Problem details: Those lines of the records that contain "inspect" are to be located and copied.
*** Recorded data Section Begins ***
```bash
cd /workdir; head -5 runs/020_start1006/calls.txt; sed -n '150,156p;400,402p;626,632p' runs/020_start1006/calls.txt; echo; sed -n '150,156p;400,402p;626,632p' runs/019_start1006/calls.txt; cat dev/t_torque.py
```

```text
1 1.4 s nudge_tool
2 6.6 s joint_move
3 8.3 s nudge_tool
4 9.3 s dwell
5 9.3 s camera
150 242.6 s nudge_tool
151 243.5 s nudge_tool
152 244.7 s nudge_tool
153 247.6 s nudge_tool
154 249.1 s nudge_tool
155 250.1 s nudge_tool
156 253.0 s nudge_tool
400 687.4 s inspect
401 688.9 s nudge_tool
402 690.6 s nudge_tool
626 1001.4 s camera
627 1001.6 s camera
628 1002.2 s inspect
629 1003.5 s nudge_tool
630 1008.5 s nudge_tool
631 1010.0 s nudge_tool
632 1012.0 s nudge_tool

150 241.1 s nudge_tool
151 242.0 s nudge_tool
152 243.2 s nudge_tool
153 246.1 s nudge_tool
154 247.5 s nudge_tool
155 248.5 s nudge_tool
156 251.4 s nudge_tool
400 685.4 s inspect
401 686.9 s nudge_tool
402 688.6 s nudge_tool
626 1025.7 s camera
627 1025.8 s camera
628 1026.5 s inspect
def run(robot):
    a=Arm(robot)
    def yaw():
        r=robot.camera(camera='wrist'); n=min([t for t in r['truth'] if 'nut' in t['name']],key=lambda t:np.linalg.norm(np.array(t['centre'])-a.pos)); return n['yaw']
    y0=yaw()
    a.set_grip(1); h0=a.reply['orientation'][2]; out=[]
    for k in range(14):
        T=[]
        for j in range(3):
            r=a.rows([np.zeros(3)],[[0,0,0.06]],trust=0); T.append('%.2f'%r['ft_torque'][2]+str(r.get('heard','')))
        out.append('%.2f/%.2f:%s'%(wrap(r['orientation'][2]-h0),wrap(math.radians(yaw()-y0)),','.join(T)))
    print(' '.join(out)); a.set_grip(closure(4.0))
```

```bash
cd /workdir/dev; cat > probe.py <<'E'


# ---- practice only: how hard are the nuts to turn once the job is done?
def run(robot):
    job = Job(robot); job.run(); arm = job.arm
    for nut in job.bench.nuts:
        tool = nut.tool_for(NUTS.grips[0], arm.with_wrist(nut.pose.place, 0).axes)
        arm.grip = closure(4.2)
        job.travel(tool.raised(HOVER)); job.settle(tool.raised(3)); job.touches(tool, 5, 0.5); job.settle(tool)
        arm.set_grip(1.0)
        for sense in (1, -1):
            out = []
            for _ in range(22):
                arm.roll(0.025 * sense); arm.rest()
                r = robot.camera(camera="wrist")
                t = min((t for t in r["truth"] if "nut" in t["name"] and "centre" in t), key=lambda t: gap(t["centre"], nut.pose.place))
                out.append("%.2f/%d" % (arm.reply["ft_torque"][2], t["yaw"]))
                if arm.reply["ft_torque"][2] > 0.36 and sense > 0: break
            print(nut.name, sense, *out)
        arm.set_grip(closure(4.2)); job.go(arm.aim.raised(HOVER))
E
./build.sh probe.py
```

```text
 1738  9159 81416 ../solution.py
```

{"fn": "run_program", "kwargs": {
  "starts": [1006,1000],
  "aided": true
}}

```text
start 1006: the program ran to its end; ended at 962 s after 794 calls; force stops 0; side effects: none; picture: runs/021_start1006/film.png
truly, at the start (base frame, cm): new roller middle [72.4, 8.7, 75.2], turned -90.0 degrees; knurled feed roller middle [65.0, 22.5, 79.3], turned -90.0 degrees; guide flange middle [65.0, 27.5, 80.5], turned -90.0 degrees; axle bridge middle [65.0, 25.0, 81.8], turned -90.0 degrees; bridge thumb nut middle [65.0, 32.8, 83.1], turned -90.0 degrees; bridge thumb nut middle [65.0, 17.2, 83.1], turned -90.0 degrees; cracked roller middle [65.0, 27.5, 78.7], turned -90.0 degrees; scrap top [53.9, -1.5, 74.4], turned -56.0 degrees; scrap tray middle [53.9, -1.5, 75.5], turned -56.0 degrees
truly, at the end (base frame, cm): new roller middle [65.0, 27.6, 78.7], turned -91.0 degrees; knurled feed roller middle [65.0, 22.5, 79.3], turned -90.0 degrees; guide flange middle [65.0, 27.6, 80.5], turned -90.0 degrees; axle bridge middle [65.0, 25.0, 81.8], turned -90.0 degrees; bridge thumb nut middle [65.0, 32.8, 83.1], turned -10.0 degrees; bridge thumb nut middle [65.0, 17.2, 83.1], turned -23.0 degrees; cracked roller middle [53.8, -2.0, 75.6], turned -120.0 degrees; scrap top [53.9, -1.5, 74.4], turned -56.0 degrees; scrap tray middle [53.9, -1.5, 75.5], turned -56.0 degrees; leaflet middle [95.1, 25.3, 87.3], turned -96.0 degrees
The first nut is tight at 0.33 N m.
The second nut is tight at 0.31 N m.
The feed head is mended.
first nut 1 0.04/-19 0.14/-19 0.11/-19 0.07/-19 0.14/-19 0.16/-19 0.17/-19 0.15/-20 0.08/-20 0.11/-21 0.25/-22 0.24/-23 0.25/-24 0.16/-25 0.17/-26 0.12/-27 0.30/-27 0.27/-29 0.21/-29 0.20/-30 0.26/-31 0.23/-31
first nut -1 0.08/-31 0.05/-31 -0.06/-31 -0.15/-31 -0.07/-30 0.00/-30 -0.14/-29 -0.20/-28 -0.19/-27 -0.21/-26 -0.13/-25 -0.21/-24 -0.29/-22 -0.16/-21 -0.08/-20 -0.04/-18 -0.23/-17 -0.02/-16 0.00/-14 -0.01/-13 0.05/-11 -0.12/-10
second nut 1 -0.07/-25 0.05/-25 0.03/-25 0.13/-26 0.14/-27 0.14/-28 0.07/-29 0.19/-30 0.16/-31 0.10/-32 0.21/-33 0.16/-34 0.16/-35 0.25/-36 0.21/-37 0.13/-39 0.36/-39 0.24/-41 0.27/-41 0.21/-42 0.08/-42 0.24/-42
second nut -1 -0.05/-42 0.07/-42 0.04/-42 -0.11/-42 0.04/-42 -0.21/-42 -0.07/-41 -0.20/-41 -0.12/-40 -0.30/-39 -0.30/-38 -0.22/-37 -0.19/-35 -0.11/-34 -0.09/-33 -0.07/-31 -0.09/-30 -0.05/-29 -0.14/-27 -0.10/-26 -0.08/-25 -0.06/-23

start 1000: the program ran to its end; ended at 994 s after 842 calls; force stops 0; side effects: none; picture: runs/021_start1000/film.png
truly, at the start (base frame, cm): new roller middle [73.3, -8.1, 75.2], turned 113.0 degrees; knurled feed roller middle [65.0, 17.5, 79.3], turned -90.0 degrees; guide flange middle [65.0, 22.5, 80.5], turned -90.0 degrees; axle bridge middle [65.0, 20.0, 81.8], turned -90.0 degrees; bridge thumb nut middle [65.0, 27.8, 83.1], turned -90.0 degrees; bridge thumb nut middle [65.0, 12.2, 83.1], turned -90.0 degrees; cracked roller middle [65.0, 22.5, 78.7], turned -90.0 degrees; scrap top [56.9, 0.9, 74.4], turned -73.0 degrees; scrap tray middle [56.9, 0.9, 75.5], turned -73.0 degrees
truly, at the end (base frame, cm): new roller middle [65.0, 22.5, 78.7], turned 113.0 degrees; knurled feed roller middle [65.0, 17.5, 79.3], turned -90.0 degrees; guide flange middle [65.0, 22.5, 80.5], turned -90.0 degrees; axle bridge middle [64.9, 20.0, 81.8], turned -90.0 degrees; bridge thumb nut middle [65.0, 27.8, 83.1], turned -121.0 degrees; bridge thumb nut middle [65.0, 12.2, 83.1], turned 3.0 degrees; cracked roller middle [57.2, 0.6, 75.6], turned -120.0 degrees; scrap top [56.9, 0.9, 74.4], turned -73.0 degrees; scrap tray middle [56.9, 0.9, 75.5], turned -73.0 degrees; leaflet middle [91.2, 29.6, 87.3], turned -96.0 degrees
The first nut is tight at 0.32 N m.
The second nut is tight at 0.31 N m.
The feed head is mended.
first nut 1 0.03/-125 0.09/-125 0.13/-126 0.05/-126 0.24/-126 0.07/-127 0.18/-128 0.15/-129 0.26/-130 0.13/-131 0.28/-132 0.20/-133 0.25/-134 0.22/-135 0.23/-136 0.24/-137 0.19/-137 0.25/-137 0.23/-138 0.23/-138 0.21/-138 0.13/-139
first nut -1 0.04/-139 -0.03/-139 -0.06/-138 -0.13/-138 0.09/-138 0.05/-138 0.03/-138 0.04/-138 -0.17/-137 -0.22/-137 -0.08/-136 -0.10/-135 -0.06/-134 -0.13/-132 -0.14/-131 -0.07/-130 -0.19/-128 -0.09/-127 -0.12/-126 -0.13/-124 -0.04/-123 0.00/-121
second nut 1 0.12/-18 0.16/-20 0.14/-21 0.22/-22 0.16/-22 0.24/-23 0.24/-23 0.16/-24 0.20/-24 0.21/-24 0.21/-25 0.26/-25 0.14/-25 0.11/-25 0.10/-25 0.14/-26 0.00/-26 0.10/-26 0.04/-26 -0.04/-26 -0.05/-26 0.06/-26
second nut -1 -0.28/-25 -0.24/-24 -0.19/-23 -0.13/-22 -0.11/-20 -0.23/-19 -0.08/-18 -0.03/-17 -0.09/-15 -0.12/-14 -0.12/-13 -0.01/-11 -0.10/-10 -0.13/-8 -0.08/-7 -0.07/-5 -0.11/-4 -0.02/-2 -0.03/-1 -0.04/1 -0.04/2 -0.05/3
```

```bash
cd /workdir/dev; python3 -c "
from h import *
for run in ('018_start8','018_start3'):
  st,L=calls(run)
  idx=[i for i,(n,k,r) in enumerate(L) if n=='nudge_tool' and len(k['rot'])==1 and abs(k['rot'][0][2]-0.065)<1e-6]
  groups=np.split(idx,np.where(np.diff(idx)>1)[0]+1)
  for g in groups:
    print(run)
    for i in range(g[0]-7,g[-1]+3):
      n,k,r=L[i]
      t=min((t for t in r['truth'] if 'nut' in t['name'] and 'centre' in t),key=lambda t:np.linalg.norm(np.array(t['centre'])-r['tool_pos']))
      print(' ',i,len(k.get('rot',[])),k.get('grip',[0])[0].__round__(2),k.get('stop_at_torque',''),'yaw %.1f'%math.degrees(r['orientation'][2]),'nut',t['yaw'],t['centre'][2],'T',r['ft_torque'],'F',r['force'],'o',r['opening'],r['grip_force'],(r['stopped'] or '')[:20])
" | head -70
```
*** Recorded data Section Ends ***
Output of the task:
400 687.4 s inspect
628 1002.2 s inspect
400 685.4 s inspect
628 1026.5 s inspect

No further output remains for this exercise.